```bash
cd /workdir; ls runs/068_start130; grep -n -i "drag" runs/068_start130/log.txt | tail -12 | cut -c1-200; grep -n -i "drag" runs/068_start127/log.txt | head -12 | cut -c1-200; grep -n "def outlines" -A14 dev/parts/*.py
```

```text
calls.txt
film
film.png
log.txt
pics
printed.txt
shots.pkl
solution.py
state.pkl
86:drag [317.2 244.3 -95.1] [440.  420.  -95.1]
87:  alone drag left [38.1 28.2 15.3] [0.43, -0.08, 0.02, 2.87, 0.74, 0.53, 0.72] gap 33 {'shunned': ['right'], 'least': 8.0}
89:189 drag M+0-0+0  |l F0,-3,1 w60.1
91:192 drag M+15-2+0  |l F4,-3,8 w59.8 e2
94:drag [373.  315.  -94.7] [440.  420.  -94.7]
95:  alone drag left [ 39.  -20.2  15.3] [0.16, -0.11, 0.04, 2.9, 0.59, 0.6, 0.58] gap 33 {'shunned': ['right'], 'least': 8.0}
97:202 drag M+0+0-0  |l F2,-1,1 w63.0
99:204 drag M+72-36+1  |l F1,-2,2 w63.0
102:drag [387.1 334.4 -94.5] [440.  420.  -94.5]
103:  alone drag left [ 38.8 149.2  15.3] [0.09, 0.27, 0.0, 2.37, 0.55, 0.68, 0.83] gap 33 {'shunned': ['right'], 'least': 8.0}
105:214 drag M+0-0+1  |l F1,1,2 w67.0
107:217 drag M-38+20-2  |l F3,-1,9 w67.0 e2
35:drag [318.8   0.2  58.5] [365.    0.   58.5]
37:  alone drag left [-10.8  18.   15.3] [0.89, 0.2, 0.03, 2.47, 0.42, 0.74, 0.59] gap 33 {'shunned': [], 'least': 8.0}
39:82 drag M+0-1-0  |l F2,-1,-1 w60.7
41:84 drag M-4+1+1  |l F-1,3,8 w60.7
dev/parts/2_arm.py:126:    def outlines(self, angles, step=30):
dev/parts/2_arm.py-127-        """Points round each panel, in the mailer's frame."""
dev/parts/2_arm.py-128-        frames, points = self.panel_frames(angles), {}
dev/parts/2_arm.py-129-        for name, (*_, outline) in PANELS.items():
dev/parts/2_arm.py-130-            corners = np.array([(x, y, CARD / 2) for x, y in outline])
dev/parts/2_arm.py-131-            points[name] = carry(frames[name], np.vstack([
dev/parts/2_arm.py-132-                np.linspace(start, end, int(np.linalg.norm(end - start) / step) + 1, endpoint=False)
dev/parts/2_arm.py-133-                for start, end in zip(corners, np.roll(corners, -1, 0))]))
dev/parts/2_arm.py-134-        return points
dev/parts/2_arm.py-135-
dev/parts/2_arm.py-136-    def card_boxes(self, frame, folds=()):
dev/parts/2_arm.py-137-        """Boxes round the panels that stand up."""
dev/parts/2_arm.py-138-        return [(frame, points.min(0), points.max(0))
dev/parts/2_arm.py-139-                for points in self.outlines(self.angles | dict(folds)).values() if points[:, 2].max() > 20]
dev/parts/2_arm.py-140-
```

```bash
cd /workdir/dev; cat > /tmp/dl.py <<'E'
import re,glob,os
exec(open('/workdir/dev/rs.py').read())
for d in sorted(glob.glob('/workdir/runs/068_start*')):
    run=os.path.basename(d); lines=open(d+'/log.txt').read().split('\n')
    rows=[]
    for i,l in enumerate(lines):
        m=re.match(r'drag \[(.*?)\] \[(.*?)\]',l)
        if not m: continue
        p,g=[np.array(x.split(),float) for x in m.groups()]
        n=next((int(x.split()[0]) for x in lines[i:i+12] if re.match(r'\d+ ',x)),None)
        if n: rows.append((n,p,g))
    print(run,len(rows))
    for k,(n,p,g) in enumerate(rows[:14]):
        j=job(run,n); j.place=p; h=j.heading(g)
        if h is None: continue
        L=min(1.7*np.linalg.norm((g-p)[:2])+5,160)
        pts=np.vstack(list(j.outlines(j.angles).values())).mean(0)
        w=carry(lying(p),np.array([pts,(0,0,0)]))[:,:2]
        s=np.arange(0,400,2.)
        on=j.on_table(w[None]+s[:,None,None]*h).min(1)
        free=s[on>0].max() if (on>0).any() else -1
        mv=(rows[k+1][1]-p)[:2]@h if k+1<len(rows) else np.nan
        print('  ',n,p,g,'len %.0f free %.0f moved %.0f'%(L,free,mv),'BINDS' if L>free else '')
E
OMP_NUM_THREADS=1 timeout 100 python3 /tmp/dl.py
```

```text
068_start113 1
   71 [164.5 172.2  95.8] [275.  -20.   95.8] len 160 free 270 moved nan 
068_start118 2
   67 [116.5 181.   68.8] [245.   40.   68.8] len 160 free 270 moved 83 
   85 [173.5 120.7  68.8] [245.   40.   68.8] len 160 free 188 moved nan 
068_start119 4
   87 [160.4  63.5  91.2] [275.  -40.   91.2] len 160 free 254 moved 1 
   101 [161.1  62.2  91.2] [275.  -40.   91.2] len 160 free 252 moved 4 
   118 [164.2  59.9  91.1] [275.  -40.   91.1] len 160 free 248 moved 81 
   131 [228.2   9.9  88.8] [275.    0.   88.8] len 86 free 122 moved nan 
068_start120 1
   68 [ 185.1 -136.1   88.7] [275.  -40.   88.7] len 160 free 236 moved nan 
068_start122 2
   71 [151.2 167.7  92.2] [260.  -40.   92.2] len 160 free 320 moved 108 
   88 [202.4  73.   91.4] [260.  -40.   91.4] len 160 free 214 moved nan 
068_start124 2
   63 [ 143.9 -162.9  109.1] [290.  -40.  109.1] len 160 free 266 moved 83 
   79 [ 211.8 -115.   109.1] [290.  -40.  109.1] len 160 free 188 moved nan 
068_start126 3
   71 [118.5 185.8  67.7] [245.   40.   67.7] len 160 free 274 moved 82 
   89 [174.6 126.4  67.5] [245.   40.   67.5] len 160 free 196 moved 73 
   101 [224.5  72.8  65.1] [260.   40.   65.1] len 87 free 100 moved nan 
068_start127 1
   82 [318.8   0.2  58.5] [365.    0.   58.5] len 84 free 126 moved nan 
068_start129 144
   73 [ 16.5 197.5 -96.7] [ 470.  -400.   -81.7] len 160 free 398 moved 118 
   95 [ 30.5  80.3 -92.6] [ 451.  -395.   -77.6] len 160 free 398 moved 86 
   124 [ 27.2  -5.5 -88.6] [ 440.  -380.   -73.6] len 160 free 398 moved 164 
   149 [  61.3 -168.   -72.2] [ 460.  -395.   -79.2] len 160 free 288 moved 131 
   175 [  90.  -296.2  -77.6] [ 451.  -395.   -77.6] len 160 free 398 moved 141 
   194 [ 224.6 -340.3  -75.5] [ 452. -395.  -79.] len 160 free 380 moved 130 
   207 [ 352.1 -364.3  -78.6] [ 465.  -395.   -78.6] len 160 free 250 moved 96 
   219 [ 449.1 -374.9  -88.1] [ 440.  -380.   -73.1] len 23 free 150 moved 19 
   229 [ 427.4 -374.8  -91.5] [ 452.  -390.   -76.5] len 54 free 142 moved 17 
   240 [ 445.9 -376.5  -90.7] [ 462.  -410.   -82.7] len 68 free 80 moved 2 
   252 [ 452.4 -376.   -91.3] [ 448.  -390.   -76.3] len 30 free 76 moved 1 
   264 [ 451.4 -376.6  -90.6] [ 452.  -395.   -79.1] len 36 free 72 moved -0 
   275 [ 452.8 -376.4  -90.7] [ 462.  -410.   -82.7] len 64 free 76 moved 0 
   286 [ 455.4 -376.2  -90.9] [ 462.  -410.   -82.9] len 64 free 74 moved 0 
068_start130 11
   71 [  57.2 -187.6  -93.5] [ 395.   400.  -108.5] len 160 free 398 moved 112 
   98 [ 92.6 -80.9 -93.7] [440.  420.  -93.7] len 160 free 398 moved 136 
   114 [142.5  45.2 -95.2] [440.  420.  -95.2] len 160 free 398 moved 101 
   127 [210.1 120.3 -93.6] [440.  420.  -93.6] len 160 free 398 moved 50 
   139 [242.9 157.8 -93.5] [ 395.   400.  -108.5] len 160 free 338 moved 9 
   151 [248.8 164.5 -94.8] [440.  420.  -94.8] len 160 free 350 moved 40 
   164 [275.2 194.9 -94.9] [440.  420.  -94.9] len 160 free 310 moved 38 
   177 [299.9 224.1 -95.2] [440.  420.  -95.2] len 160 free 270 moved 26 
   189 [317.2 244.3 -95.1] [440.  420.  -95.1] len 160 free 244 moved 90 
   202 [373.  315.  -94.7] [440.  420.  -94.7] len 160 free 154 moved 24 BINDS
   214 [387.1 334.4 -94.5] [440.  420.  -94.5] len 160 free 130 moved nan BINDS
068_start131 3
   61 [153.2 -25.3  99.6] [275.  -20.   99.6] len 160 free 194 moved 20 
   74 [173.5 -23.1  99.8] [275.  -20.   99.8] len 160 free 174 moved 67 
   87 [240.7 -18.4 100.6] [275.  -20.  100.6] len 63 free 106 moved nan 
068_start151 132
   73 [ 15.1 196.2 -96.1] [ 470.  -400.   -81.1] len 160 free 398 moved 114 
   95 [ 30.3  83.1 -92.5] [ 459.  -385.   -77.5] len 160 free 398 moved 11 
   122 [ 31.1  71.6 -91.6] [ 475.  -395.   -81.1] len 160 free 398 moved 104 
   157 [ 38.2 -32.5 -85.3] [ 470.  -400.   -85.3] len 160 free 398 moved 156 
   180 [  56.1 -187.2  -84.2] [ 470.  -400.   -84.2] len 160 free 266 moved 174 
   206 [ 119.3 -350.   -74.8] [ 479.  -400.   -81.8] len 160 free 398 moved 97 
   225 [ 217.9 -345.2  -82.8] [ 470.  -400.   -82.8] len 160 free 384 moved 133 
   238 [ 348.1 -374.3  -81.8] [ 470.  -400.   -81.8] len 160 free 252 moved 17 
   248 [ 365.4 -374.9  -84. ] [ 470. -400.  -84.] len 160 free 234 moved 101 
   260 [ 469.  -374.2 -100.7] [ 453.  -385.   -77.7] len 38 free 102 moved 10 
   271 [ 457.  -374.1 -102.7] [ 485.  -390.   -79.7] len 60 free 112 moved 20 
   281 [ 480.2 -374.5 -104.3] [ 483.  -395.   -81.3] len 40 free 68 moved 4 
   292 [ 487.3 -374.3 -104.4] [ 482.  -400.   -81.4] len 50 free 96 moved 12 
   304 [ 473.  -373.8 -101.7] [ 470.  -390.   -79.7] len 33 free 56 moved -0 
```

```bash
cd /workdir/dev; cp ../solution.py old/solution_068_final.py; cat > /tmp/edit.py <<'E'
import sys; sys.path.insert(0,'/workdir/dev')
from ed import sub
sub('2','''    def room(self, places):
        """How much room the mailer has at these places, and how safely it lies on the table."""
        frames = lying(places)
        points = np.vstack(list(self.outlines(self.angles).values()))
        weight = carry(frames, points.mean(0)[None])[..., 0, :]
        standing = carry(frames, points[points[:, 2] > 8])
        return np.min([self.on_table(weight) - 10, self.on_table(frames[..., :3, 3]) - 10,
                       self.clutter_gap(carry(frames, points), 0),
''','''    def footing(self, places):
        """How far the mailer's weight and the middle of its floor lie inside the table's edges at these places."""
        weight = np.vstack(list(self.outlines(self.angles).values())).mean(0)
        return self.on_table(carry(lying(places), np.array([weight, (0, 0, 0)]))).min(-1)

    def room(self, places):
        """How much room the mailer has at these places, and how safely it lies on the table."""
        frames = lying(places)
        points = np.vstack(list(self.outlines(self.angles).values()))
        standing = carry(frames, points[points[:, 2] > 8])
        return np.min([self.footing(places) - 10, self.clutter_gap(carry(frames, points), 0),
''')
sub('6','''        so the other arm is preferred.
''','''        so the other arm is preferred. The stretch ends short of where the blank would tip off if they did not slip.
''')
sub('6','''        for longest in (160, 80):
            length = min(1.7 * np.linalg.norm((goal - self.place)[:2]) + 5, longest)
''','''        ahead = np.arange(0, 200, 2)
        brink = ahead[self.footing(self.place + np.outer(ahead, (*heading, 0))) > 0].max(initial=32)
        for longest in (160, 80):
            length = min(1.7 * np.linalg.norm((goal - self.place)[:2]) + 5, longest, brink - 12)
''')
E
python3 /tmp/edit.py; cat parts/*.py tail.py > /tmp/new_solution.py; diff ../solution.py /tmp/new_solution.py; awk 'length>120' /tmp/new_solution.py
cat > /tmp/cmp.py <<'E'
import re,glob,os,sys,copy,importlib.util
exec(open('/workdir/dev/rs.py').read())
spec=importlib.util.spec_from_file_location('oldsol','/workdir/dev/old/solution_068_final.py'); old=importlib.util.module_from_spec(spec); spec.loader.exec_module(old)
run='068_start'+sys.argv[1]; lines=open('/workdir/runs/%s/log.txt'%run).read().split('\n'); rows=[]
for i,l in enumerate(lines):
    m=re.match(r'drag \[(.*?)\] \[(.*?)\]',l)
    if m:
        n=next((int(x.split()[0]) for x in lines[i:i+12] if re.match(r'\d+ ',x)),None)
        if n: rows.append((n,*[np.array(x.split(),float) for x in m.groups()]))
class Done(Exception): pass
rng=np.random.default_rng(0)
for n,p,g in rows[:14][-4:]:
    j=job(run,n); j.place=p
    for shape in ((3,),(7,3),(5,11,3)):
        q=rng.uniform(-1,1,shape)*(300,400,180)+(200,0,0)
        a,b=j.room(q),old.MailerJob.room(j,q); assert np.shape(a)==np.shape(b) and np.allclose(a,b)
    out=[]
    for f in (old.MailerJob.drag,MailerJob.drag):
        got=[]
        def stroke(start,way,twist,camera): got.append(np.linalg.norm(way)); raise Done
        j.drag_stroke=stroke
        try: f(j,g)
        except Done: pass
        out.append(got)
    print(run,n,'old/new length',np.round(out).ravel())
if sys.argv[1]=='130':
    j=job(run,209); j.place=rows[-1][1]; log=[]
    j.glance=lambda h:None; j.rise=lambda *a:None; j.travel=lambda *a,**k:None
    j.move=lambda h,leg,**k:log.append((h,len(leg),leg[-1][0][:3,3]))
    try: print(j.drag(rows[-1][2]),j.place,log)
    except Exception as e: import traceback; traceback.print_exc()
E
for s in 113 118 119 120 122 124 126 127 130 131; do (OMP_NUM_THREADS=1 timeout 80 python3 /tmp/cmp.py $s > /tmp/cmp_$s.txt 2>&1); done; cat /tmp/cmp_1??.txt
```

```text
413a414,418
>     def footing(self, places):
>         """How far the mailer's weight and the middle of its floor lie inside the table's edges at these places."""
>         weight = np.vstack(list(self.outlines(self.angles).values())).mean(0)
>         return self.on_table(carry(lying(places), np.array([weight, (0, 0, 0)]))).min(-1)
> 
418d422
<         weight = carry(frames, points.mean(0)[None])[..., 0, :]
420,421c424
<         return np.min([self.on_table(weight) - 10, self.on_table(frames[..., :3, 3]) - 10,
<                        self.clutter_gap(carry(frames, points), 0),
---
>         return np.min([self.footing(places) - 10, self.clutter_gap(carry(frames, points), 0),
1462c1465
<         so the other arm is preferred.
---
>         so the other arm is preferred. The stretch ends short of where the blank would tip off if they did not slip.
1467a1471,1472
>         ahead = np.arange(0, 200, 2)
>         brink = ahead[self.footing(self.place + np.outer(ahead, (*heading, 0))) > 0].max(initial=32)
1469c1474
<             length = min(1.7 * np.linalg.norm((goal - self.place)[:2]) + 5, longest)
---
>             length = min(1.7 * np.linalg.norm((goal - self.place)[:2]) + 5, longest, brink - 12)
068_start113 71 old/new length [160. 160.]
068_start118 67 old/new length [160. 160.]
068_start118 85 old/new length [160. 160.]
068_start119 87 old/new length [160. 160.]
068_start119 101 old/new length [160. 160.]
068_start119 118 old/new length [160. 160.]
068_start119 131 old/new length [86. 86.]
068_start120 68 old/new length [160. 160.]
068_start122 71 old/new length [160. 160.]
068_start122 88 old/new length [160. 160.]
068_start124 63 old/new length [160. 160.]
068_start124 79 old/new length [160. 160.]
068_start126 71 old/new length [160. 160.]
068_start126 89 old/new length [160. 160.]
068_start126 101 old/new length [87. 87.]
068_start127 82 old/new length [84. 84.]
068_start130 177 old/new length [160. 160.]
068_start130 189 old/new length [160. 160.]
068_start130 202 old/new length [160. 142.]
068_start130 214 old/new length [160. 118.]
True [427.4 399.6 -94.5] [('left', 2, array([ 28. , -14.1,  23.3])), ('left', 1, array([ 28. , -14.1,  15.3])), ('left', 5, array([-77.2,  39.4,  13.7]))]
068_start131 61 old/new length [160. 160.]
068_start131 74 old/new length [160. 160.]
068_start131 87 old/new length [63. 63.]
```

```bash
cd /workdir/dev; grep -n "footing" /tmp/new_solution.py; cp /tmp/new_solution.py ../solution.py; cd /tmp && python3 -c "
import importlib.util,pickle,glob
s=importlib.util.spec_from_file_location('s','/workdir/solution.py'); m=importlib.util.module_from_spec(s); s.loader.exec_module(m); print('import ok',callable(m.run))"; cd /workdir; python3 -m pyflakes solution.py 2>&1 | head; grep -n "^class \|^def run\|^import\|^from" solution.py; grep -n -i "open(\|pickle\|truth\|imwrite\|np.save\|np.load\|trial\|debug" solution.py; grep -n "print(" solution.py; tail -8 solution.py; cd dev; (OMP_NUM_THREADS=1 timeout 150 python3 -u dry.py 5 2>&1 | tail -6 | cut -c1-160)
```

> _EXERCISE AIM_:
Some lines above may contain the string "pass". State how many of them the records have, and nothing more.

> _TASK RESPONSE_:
2